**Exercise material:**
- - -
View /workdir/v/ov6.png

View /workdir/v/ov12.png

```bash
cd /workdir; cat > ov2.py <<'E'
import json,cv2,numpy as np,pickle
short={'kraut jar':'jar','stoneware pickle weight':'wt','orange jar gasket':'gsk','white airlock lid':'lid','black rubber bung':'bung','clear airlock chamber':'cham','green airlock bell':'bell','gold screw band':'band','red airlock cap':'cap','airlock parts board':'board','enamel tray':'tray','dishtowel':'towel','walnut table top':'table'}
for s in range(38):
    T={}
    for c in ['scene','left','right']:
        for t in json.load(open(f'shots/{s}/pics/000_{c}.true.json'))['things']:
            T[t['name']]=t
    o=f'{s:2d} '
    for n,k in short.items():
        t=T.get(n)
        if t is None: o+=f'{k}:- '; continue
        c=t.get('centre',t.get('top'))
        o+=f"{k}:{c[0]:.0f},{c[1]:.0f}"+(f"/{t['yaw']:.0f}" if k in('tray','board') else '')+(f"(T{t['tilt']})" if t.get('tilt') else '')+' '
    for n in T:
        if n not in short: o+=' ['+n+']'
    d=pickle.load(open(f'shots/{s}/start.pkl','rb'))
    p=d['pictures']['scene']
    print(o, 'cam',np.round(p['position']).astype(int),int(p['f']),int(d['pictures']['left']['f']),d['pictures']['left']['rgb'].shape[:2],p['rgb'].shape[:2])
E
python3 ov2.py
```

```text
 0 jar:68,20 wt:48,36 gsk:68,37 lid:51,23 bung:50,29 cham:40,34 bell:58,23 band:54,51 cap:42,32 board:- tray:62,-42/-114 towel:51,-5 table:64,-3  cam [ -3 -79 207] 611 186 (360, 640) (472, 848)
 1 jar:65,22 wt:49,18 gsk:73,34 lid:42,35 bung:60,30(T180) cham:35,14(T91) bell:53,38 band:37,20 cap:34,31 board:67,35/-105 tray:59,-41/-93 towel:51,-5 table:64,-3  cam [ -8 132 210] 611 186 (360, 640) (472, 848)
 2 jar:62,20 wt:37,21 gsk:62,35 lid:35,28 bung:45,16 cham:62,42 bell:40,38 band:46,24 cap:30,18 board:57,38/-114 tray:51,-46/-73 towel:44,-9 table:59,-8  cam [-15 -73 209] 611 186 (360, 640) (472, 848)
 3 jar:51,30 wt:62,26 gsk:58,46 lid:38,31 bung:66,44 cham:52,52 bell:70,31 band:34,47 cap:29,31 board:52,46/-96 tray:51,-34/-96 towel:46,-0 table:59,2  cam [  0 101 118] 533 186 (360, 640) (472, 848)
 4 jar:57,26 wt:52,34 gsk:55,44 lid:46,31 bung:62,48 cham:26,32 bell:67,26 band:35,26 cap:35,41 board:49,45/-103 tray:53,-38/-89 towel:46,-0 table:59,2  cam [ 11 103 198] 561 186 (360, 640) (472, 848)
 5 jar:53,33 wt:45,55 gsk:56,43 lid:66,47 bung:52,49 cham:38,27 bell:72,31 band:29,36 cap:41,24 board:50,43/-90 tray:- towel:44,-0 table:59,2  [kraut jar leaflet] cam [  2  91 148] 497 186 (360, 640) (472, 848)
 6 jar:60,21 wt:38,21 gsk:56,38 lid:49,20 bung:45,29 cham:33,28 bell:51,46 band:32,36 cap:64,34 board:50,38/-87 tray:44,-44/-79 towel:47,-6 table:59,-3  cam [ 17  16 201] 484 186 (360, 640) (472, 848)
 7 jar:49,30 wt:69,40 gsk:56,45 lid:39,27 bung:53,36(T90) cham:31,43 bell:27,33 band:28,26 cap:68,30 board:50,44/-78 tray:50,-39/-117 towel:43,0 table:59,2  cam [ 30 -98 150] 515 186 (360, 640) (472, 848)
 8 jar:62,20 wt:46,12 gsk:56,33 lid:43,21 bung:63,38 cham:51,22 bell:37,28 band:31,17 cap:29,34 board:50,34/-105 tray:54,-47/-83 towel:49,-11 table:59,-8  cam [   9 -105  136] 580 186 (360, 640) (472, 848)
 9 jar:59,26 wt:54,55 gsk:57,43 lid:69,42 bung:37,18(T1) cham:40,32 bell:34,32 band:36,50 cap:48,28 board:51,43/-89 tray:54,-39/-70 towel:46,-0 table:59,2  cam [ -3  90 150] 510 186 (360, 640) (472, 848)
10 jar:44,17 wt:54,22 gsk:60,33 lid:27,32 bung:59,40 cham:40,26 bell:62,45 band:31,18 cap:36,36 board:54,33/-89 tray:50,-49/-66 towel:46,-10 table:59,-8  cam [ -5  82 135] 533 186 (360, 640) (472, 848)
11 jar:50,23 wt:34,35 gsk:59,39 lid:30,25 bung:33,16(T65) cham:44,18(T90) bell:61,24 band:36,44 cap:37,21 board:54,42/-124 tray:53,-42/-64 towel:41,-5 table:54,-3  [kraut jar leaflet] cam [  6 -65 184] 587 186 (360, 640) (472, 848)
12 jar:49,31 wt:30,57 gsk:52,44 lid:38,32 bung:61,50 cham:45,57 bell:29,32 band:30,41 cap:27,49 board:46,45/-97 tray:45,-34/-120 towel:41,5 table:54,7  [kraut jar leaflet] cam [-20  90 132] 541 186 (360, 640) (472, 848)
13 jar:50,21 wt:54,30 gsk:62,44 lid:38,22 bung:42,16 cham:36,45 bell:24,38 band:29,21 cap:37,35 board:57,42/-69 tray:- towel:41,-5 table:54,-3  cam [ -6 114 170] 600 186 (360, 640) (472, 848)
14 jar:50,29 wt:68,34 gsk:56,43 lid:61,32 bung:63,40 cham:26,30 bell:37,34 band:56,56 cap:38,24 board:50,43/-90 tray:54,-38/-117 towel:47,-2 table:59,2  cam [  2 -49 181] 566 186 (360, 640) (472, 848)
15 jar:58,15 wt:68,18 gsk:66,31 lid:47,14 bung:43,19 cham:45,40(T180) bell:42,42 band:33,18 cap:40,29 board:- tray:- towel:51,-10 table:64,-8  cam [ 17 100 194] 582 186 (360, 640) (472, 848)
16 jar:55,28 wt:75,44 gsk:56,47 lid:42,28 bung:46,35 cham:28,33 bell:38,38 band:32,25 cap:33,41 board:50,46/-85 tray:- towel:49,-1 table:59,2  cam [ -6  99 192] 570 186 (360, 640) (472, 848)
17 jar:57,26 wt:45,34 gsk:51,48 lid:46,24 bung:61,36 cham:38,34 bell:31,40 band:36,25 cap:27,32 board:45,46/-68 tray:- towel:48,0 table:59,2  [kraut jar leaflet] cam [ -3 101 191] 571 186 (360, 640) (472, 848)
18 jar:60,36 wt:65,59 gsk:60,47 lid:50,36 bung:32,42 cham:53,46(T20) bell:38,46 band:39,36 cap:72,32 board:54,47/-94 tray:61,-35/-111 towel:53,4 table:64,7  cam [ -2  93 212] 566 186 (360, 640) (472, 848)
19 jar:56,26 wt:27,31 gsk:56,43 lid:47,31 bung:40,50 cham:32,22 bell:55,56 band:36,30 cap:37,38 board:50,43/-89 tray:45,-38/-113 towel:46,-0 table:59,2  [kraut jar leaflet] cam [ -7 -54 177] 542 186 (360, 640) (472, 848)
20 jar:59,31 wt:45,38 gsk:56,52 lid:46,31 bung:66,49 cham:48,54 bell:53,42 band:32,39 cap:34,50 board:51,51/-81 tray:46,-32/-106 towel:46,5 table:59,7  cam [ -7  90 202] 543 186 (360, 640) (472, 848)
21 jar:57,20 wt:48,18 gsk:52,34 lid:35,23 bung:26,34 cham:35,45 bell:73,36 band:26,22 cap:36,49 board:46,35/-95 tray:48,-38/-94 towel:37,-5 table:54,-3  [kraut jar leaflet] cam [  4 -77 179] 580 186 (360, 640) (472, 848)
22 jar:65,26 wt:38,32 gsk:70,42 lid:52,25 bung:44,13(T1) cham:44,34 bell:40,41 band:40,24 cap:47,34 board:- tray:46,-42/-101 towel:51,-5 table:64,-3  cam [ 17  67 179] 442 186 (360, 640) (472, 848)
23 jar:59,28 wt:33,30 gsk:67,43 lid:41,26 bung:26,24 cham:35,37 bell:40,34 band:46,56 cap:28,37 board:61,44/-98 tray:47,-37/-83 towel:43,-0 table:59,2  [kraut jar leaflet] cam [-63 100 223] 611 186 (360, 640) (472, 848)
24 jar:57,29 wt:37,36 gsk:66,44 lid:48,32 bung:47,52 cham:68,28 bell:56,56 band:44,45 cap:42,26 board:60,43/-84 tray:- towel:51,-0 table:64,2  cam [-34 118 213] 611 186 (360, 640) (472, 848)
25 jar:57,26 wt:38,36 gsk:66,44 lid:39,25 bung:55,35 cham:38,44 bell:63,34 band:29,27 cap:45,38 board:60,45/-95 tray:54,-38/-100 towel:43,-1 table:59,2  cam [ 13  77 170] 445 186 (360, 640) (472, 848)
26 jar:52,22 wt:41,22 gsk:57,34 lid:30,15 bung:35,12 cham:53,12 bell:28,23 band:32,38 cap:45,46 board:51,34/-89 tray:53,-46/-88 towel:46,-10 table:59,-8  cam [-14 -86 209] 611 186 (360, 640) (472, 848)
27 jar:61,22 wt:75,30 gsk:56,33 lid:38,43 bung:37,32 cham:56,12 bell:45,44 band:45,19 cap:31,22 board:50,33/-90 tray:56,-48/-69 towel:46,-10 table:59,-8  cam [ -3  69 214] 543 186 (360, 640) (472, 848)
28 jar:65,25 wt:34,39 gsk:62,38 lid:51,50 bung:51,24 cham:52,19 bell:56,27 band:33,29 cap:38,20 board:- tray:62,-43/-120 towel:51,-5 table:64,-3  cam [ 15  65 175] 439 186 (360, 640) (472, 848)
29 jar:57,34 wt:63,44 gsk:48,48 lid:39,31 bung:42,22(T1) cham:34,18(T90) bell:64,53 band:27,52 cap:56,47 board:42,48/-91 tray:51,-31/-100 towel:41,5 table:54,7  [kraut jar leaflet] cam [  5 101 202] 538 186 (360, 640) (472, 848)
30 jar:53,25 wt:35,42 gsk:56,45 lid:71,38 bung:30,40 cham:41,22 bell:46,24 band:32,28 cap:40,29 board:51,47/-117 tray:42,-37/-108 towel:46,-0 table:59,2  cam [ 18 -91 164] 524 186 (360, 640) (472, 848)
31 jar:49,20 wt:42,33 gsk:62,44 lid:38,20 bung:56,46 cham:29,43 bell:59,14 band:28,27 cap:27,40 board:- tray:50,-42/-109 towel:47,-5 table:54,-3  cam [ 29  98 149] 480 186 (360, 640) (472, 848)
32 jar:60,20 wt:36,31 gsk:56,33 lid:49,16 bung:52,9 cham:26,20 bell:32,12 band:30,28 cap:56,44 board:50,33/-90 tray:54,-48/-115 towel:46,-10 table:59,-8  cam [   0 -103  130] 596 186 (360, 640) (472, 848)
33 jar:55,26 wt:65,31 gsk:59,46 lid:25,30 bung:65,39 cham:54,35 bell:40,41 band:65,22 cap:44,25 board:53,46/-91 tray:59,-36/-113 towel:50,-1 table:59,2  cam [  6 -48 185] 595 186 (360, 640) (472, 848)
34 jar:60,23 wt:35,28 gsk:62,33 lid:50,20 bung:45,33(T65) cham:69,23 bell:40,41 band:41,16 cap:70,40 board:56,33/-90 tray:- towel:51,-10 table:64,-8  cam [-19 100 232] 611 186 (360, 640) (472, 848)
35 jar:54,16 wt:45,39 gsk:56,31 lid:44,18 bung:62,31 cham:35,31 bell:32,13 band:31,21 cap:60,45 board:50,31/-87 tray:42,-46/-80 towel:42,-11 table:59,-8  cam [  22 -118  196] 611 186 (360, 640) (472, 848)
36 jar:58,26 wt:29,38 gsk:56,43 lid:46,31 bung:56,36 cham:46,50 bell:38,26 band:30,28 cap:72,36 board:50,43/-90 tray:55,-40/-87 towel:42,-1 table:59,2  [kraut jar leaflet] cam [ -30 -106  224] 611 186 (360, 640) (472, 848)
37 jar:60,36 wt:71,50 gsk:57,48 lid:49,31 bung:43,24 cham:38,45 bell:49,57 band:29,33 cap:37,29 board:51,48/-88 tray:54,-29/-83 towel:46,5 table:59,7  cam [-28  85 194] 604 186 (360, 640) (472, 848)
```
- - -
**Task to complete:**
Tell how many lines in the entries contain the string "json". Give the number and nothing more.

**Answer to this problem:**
2